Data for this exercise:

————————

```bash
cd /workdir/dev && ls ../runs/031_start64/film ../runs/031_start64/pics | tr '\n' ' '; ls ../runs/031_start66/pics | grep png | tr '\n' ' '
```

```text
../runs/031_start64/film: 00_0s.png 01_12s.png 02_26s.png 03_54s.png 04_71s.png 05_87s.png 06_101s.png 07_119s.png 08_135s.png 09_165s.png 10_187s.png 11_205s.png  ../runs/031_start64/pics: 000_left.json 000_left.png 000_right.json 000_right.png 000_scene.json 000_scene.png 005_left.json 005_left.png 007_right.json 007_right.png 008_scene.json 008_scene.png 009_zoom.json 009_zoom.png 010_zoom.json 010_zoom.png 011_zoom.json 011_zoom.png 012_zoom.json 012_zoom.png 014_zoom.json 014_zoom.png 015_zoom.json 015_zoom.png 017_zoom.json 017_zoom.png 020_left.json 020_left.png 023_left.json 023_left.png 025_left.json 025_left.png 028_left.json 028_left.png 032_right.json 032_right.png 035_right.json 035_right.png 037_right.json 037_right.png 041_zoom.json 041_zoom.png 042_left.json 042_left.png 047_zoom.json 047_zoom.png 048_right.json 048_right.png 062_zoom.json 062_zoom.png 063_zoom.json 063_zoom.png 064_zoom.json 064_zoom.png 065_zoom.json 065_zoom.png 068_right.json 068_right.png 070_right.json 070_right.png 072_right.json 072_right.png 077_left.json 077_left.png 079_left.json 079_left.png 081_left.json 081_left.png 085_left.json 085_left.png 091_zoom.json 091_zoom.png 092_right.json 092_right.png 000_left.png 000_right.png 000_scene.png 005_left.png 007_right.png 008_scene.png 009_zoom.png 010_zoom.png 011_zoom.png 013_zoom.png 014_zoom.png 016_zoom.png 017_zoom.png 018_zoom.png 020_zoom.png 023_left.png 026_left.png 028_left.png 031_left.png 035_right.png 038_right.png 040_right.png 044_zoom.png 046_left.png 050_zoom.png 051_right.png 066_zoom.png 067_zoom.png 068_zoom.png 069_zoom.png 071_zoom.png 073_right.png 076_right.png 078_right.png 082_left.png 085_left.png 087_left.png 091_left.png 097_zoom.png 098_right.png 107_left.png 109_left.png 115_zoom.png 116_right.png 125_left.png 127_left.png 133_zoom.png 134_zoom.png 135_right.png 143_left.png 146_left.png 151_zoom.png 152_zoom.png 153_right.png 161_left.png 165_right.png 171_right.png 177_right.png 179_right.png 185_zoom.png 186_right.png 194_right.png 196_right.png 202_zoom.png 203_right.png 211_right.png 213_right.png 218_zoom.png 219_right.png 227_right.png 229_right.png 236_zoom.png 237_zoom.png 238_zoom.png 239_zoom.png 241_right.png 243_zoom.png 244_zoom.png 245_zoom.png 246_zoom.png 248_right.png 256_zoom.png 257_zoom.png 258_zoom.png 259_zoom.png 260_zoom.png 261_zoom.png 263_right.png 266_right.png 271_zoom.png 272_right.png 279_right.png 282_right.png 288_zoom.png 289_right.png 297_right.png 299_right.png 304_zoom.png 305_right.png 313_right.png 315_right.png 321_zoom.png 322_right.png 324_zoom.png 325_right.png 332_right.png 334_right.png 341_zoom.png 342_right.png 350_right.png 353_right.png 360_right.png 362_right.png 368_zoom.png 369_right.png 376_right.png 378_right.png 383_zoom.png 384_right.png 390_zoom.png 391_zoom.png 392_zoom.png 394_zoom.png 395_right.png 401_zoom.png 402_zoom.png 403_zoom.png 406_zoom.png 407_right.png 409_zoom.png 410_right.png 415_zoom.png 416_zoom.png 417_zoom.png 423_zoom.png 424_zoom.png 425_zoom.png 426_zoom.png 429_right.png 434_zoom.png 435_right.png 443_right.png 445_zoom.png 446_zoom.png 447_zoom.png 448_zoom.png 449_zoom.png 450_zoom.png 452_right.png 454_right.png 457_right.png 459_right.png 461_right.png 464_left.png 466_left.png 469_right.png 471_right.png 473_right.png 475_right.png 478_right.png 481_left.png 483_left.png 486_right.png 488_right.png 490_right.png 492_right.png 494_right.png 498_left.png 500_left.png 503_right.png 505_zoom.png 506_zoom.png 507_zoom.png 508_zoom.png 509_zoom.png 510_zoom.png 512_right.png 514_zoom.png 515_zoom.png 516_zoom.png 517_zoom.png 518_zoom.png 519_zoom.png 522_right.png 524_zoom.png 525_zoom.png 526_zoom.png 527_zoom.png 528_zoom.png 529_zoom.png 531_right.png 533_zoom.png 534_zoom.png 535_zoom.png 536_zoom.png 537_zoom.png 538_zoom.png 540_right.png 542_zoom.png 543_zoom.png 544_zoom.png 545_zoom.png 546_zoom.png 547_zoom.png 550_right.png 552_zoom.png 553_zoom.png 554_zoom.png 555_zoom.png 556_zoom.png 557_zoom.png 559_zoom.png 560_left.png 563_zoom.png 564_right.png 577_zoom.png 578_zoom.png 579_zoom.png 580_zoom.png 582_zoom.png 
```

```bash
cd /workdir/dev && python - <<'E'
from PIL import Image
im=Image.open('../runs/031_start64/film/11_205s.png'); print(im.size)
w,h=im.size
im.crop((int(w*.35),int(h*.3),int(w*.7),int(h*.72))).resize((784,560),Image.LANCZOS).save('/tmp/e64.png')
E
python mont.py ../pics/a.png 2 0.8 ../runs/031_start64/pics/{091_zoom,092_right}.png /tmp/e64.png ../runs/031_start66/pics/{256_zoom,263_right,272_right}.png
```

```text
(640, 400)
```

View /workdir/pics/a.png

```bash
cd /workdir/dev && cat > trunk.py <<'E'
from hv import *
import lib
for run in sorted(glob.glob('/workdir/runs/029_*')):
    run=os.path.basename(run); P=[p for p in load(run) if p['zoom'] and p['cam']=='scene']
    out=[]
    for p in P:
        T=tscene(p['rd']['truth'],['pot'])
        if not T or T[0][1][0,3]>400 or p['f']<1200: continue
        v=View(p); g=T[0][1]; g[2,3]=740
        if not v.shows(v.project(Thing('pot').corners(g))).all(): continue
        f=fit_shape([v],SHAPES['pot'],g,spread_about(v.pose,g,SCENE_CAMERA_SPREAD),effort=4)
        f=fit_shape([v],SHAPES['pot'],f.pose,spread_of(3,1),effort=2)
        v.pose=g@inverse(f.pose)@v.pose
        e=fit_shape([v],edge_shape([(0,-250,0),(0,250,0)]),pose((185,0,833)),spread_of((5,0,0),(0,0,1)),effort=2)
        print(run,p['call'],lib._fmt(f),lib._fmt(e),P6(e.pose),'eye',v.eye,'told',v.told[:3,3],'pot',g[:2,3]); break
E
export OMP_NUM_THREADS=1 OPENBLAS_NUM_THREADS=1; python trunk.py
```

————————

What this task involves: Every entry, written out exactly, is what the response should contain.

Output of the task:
```bash
cd /workdir/dev && ls ../runs/031_start64/film ../runs/031_start64/pics | tr '\n' ' '; ls ../runs/031_start66/pics | grep png | tr '\n' ' '
```

```text
../runs/031_start64/film: 00_0s.png 01_12s.png 02_26s.png 03_54s.png 04_71s.png 05_87s.png 06_101s.png 07_119s.png 08_135s.png 09_165s.png 10_187s.png 11_205s.png  ../runs/031_start64/pics: 000_left.json 000_left.png 000_right.json 000_right.png 000_scene.json 000_scene.png 005_left.json 005_left.png 007_right.json 007_right.png 008_scene.json 008_scene.png 009_zoom.json 009_zoom.png 010_zoom.json 010_zoom.png 011_zoom.json 011_zoom.png 012_zoom.json 012_zoom.png 014_zoom.json 014_zoom.png 015_zoom.json 015_zoom.png 017_zoom.json 017_zoom.png 020_left.json 020_left.png 023_left.json 023_left.png 025_left.json 025_left.png 028_left.json 028_left.png 032_right.json 032_right.png 035_right.json 035_right.png 037_right.json 037_right.png 041_zoom.json 041_zoom.png 042_left.json 042_left.png 047_zoom.json 047_zoom.png 048_right.json 048_right.png 062_zoom.json 062_zoom.png 063_zoom.json 063_zoom.png 064_zoom.json 064_zoom.png 065_zoom.json 065_zoom.png 068_right.json 068_right.png 070_right.json 070_right.png 072_right.json 072_right.png 077_left.json 077_left.png 079_left.json 079_left.png 081_left.json 081_left.png 085_left.json 085_left.png 091_zoom.json 091_zoom.png 092_right.json 092_right.png 000_left.png 000_right.png 000_scene.png 005_left.png 007_right.png 008_scene.png 009_zoom.png 010_zoom.png 011_zoom.png 013_zoom.png 014_zoom.png 016_zoom.png 017_zoom.png 018_zoom.png 020_zoom.png 023_left.png 026_left.png 028_left.png 031_left.png 035_right.png 038_right.png 040_right.png 044_zoom.png 046_left.png 050_zoom.png 051_right.png 066_zoom.png 067_zoom.png 068_zoom.png 069_zoom.png 071_zoom.png 073_right.png 076_right.png 078_right.png 082_left.png 085_left.png 087_left.png 091_left.png 097_zoom.png 098_right.png 107_left.png 109_left.png 115_zoom.png 116_right.png 125_left.png 127_left.png 133_zoom.png 134_zoom.png 135_right.png 143_left.png 146_left.png 151_zoom.png 152_zoom.png 153_right.png 161_left.png 165_right.png 171_right.png 177_right.png 179_right.png 185_zoom.png 186_right.png 194_right.png 196_right.png 202_zoom.png 203_right.png 211_right.png 213_right.png 218_zoom.png 219_right.png 227_right.png 229_right.png 236_zoom.png 237_zoom.png 238_zoom.png 239_zoom.png 241_right.png 243_zoom.png 244_zoom.png 245_zoom.png 246_zoom.png 248_right.png 256_zoom.png 257_zoom.png 258_zoom.png 259_zoom.png 260_zoom.png 261_zoom.png 263_right.png 266_right.png 271_zoom.png 272_right.png 279_right.png 282_right.png 288_zoom.png 289_right.png 297_right.png 299_right.png 304_zoom.png 305_right.png 313_right.png 315_right.png 321_zoom.png 322_right.png 324_zoom.png 325_right.png 332_right.png 334_right.png 341_zoom.png 342_right.png 350_right.png 353_right.png 360_right.png 362_right.png 368_zoom.png 369_right.png 376_right.png 378_right.png 383_zoom.png 384_right.png 390_zoom.png 391_zoom.png 392_zoom.png 394_zoom.png 395_right.png 401_zoom.png 402_zoom.png 403_zoom.png 406_zoom.png 407_right.png 409_zoom.png 410_right.png 415_zoom.png 416_zoom.png 417_zoom.png 423_zoom.png 424_zoom.png 425_zoom.png 426_zoom.png 429_right.png 434_zoom.png 435_right.png 443_right.png 445_zoom.png 446_zoom.png 447_zoom.png 448_zoom.png 449_zoom.png 450_zoom.png 452_right.png 454_right.png 457_right.png 459_right.png 461_right.png 464_left.png 466_left.png 469_right.png 471_right.png 473_right.png 475_right.png 478_right.png 481_left.png 483_left.png 486_right.png 488_right.png 490_right.png 492_right.png 494_right.png 498_left.png 500_left.png 503_right.png 505_zoom.png 506_zoom.png 507_zoom.png 508_zoom.png 509_zoom.png 510_zoom.png 512_right.png 514_zoom.png 515_zoom.png 516_zoom.png 517_zoom.png 518_zoom.png 519_zoom.png 522_right.png 524_zoom.png 525_zoom.png 526_zoom.png 527_zoom.png 528_zoom.png 529_zoom.png 531_right.png 533_zoom.png 534_zoom.png 535_zoom.png 536_zoom.png 537_zoom.png 538_zoom.png 540_right.png 542_zoom.png 543_zoom.png 544_zoom.png 545_zoom.png 546_zoom.png 547_zoom.png 550_right.png 552_zoom.png 553_zoom.png 554_zoom.png 555_zoom.png 556_zoom.png 557_zoom.png 559_zoom.png 560_left.png 563_zoom.png 564_right.png 577_zoom.png 578_zoom.png 579_zoom.png 580_zoom.png 582_zoom.png 
```

```bash
cd /workdir/dev && python - <<'E'
from PIL import Image
im=Image.open('../runs/031_start64/film/11_205s.png'); print(im.size)
w,h=im.size
im.crop((int(w*.35),int(h*.3),int(w*.7),int(h*.72))).resize((784,560),Image.LANCZOS).save('/tmp/e64.png')
E
python mont.py ../pics/a.png 2 0.8 ../runs/031_start64/pics/{091_zoom,092_right}.png /tmp/e64.png ../runs/031_start66/pics/{256_zoom,263_right,272_right}.png
```

```text
(640, 400)
```

View /workdir/pics/a.png

```bash
cd /workdir/dev && cat > trunk.py <<'E'
from hv import *
import lib
for run in sorted(glob.glob('/workdir/runs/029_*')):
    run=os.path.basename(run); P=[p for p in load(run) if p['zoom'] and p['cam']=='scene']
    out=[]
    for p in P:
        T=tscene(p['rd']['truth'],['pot'])
        if not T or T[0][1][0,3]>400 or p['f']<1200: continue
        v=View(p); g=T[0][1]; g[2,3]=740
        if not v.shows(v.project(Thing('pot').corners(g))).all(): continue
        f=fit_shape([v],SHAPES['pot'],g,spread_about(v.pose,g,SCENE_CAMERA_SPREAD),effort=4)
        f=fit_shape([v],SHAPES['pot'],f.pose,spread_of(3,1),effort=2)
        v.pose=g@inverse(f.pose)@v.pose
        e=fit_shape([v],edge_shape([(0,-250,0),(0,250,0)]),pose((185,0,833)),spread_of((5,0,0),(0,0,1)),effort=2)
        print(run,p['call'],lib._fmt(f),lib._fmt(e),P6(e.pose),'eye',v.eye,'told',v.told[:3,3],'pot',g[:2,3]); break
E
export OMP_NUM_THREADS=1 OPENBLAS_NUM_THREADS=1; python trunk.py
```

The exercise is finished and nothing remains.